Istituto di Fisiologia Clinica - Consiglio Nazionale delle Ricerche (CNR), Pisa, Italy.
R&D Department, Lo.Li Pharma, Rome 00156, Italy.
Biomed Pharmacother. 2024 Sep;178:117287. doi: 10.1016/j.biopha.2024.117287. Epub 2024 Aug 12.

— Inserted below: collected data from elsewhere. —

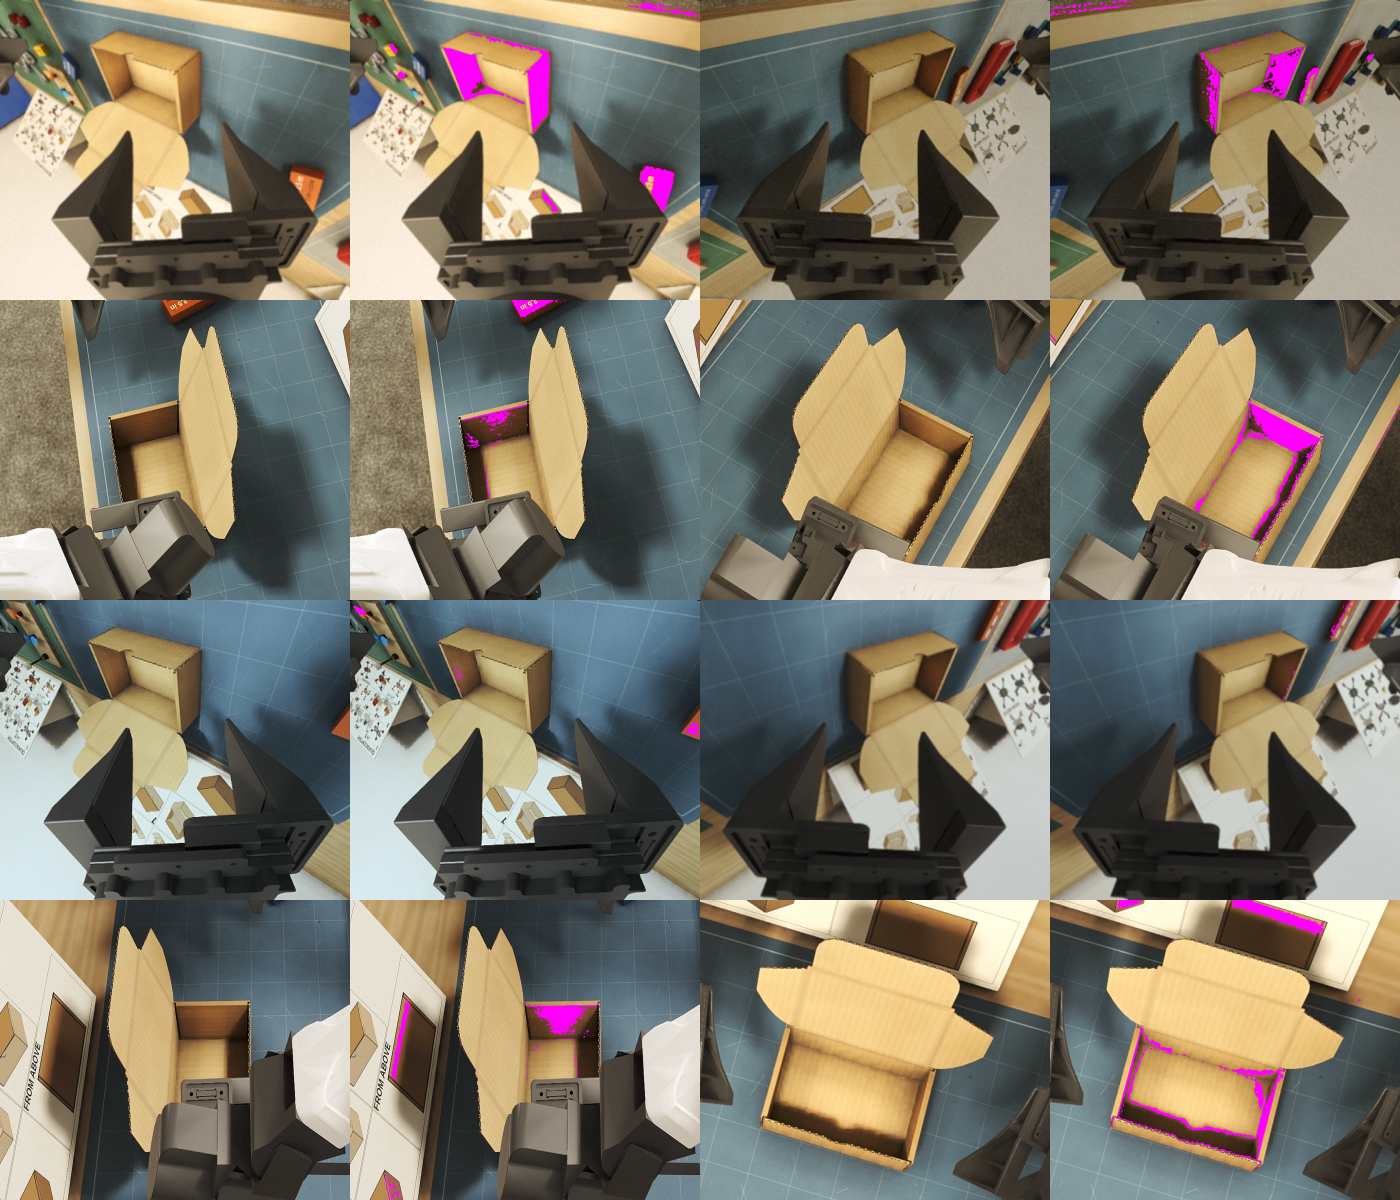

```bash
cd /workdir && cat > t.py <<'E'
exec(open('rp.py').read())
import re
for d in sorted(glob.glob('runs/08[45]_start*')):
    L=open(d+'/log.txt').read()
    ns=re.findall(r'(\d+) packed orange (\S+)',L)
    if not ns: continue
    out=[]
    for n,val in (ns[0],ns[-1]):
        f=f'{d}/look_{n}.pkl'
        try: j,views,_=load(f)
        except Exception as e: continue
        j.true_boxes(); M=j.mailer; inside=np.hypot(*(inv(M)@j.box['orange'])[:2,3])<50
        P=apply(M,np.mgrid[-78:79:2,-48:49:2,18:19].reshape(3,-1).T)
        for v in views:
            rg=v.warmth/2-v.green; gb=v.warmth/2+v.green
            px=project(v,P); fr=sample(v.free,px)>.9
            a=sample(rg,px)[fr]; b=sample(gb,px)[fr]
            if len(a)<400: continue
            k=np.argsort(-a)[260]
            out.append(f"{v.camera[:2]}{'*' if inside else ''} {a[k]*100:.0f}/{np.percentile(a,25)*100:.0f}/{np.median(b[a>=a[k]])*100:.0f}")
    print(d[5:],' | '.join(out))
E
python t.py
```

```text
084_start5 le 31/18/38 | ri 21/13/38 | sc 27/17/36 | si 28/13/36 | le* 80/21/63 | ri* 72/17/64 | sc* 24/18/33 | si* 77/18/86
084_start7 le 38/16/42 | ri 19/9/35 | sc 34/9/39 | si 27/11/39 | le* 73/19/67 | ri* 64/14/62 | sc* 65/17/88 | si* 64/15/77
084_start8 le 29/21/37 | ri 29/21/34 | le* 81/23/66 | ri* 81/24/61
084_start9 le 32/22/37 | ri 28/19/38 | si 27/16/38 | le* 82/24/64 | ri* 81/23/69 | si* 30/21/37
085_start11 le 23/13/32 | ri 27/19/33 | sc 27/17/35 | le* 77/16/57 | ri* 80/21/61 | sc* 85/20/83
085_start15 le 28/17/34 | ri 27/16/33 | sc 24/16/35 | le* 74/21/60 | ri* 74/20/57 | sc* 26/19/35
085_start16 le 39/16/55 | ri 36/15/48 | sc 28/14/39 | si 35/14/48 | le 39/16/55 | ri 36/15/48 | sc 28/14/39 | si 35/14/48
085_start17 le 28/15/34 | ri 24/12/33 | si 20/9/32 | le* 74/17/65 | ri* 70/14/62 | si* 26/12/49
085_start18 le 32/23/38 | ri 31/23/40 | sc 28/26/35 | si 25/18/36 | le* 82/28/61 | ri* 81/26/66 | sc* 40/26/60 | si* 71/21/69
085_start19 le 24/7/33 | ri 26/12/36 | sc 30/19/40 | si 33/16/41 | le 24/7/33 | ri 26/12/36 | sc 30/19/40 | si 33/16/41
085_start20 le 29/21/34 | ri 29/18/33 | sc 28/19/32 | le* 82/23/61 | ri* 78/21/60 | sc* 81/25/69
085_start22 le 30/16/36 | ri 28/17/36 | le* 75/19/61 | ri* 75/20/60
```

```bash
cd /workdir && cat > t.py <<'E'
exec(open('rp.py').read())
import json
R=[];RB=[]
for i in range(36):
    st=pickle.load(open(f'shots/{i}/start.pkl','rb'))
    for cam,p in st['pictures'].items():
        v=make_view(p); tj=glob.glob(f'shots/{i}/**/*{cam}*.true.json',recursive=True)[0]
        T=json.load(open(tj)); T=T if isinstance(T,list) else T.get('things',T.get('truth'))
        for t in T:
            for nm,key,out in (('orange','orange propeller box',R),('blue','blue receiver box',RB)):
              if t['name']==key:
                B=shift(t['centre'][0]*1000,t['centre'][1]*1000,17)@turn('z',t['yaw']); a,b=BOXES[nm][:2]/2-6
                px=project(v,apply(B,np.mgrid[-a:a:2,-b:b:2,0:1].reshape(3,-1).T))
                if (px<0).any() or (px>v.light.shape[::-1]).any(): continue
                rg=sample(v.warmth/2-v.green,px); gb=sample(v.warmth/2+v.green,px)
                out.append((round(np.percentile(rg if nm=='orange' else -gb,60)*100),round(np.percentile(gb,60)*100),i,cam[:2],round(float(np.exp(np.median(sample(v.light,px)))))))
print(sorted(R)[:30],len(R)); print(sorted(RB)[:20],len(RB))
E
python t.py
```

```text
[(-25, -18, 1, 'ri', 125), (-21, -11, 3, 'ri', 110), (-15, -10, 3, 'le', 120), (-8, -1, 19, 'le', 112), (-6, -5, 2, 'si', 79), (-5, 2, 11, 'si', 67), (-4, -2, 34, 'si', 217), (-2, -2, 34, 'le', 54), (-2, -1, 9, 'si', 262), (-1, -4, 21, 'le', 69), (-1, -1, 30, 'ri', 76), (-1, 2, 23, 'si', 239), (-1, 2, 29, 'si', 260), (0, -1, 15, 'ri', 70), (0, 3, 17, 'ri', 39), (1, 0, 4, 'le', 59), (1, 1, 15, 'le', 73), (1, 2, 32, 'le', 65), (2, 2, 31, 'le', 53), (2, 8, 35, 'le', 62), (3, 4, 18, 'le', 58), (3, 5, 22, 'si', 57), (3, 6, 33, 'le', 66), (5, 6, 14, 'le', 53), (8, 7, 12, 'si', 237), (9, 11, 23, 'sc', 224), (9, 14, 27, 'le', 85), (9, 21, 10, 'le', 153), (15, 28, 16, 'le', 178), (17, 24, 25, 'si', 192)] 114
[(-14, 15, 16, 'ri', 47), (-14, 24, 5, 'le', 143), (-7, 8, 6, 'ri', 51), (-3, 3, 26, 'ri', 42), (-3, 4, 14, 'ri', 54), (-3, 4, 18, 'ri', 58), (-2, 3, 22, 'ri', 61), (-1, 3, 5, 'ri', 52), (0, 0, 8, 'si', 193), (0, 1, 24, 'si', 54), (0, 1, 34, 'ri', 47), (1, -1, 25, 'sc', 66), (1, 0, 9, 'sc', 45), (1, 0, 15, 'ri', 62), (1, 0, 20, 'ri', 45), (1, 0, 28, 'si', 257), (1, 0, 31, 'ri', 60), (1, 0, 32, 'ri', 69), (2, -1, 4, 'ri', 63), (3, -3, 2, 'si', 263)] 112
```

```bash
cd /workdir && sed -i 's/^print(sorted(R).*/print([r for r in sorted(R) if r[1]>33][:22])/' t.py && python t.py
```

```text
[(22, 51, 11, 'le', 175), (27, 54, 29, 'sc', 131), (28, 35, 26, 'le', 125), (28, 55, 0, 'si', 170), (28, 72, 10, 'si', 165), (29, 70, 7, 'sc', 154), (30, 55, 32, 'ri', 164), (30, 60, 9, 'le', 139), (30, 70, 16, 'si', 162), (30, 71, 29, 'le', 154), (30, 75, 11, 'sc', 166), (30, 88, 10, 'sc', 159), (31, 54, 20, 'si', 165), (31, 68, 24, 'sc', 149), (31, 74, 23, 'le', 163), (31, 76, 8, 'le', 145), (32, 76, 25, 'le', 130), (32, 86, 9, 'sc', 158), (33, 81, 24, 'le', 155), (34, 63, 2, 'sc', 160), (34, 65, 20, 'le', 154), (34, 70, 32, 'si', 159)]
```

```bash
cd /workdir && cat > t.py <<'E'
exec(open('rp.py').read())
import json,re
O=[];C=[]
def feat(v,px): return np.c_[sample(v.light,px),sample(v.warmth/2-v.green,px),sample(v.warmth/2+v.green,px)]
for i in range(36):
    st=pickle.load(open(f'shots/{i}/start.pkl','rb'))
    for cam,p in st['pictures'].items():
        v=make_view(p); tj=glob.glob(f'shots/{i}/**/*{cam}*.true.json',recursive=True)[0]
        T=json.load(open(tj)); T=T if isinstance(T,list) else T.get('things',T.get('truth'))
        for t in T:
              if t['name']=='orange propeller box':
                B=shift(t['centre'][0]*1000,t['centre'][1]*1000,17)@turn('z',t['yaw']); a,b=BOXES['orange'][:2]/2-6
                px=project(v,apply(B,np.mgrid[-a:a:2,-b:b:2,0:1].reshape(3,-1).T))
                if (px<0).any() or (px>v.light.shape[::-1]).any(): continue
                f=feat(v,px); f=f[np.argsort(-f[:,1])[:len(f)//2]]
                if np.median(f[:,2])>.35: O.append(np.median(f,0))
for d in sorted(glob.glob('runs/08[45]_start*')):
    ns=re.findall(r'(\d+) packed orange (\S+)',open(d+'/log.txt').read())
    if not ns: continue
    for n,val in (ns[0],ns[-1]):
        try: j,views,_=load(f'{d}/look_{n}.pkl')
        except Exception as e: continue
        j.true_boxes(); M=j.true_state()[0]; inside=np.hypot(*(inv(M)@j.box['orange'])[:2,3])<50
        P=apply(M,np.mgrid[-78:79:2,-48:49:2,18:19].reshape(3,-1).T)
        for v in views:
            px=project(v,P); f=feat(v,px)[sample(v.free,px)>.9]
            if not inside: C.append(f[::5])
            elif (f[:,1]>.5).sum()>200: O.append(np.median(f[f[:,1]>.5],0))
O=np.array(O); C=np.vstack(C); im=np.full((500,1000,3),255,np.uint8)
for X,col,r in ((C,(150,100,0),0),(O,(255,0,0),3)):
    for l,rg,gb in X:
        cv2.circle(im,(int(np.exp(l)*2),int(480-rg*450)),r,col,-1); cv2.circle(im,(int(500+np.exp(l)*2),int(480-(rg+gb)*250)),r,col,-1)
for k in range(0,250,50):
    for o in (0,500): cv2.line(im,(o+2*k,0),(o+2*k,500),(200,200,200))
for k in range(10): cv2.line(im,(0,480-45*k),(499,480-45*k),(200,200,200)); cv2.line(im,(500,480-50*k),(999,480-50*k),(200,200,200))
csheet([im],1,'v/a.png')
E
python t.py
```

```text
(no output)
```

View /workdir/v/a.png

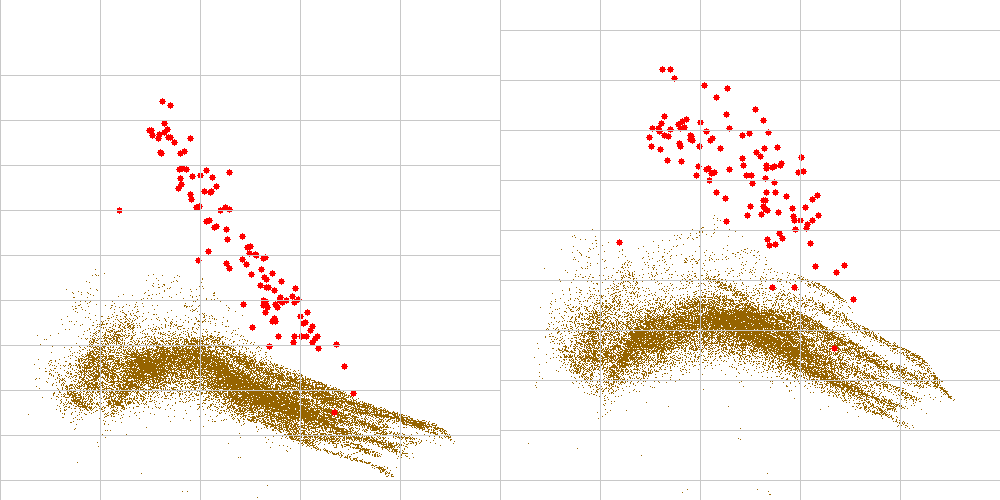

This study investigates the effects of inositol (INO) supplementation on cardiac changes caused by Li in mice. The study involved 4 groups of C57BL6 mice (n=10 each): (i) mice orally administered with LiCO for 8 weeks, then 4 additional weeks without (Li_group) or (ii) with INO supplementation (Li_INOdelayed_group) (total of 12 weeks); (iii) mice given LiCO and INO supplementation concurrently for 12 weeks (Li+INO_group); (iv) one group left untreated (C-group). The INO was administered as a mixture of myo-inositol and d-chiro-inositol (80:1) in drinking water. The mice were characterised for heart morphology, function, electrical activity, arrhythmogenic susceptibility, and multiorgan histopathology (heart, liver and kidney). Cardiomyocyte size, protein expression of key signalling pathways related to hypertrophy, and transcription levels of ion channel subunits and hypertrophy markers were evaluated in the ventricle tissue. The study found that INO supplementation reduced the Li-induced cardiac adverse effects, including systolic impairment and increased susceptibility to arrhythmias. The positive effect on arrhythmias might be attributed to the restored expression levels of the potassium channel subunit Kv 1.5. Additionally, INO improved cardiomyocyte hypertrophy, possibly by inhibiting the Li-induced activation of the ERK1/2 signalling pathway and by restoring the normal expression level of BNP, and alleviated injury in the liver and kidney. The effect was preventive if INO supplementation was taken concurrently with Li and therapeutic if INO was administered after Li-induced cardiac impairments were established. These results provide new insights into the cardioprotective effect of INO and suggest a potential treatment approach for Li-induced cardiac disease.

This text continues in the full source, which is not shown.